Rogier Wolff (R.E.Wolff@BitWizard.nl)
Mon, 1 Dec 1997 13:31:44 +0100 (MET)

Gabriel Paubert wrote:
>
>
>
> On Sun, 30 Nov 1997, Rogier Wolff wrote:
>
> > If you have a cable, and hoist one end of it from 0V to 5V in a few
> > ns, the other end will take a while before it notices that you did
> > that (speed of light at least). Worst case the other end will have a
> > completely different wave form, and you will have trouble deducing what
> > the other end did to generate this. However with a small trick, you
> > can make the wave form travel intact along the wire (the "transmission
> > line effect"): you have to make the conductor be surrounded by a
> > cylindrical grounded plane. Coax. This effect is reasonably strong: A
> > grounded wire on both sides of the conductor in a flat cable is already
> > a reasonable approximation of the coax leading to the transmission
> > line effect.
> >
> > The trouble starts when such a conductor abruptly ends. At that point,
> > the travelling wave form simply bounces back and starts propagating
> > back to where it came from. However with current performance
> > requirements, the source will be wanting to send the next bit along
> > the wire by then. This will lead to data corruption. To prevent this
> > the transmission line will have to be lead to believe that there is no
> > abrupt ending to the cable. This turns out to be relatively easy: a
> > simple resistor to a DC level will do. With SCSI termination, they
> > have one more trick: The DC level has been chosen such that without
> > any drivers the signal level will be somewhere around the switch point
> > of the then-common TTL chips. This requires someone to actively pull
> > it down to get a reliable "0", or to actively pull it up to make a
> > reliable "1". This distributes the burden of transmitting data over
> > both the pull-down and the pull-up output transistor, instead of only
> > requiring just one. (You also get faster circuits if you use both of
> > them.)
>
> This is slightly wrong, TTL thresholds are defined as:
> (I don't use 0 or 1 since SCSI uses inverted signals, inactive (logical 0)
> is actually the high level and active (logical 1) is low).
> - any voltage between -0.5 and 0.8 V is a low level
> - any voltage between 2.0 and 5.5 V is a high level
> - any other voltage is undefined or illegal. Voltages well below ground or
> well above 5 V may kill internal protection diodes or "zener" the input
> transistors which permanently degrades their gain.

Actually:
[II = +/- 2,0 mA maximum.]

The II requirement shall be met with the input voltage varying
between -7 V d.c. and +12 V d.c., with power on or off, and with
the hysteresis equaling 35 mv, minimum.

So: No diodes allowed to +5 or GND.

> The level of an undriven SCSI bus is actually close to 3 V
> (active terminators often regulate it at 2.85 V). So it is a _high_ level.
> And SCSI bus drivers need to be able to sink a significant current
> to drive the bus down to below 0.5V, but do not need to source much to
> drive the high level. The SCSI specification is IMHO a consequence of the
> assymetry of TTL output circuitry (and CMOS chips are also similar: for the
> same geometry, an N-channel will conduct more current than a P-channel).

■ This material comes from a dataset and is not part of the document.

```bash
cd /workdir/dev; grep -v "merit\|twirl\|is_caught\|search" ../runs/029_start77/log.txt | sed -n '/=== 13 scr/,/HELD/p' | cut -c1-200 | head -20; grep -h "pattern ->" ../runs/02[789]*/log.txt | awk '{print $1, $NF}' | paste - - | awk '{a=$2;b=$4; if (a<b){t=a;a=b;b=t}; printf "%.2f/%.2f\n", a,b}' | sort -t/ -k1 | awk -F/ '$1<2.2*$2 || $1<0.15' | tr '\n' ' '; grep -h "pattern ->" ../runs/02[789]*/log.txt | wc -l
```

I reread the electrical part of the SCSI spec and you're right. The
termination resistors are the other way around. The terminators indeed
drive the bus to a well-defined "high" (0 or inactive) level.

The spec however says that you're supposed to be able to source or
sink both 55ma. So the assymetry that TTL and CMOS drivers exhibit is
not allowed to be visible on the SCSI bus....

> OTOH, I doubt that IDE Ultra-DMA is terminated in the sense that the cable
> has at both ends a resistor equal to its characteristic impedance.
> Because of the following reasons:
> - bus drivers would need to be able to sink and/or source reliably much
> larger current. Old devices would probably stop working.
> - the cable length is limited to 50 cm, which is about 5 nS round-trip,
> with a 60 ns cycle time, you don't need to be so strict with cable length
> if there are no or few reflections on the cable.
> - terminations consume power, and considerations of mobile computer battery
> life weigh in quite a lot these days.
> - many other problems, like how a device decides it needs to be terminated
> when one is an Ultra and the other an old device.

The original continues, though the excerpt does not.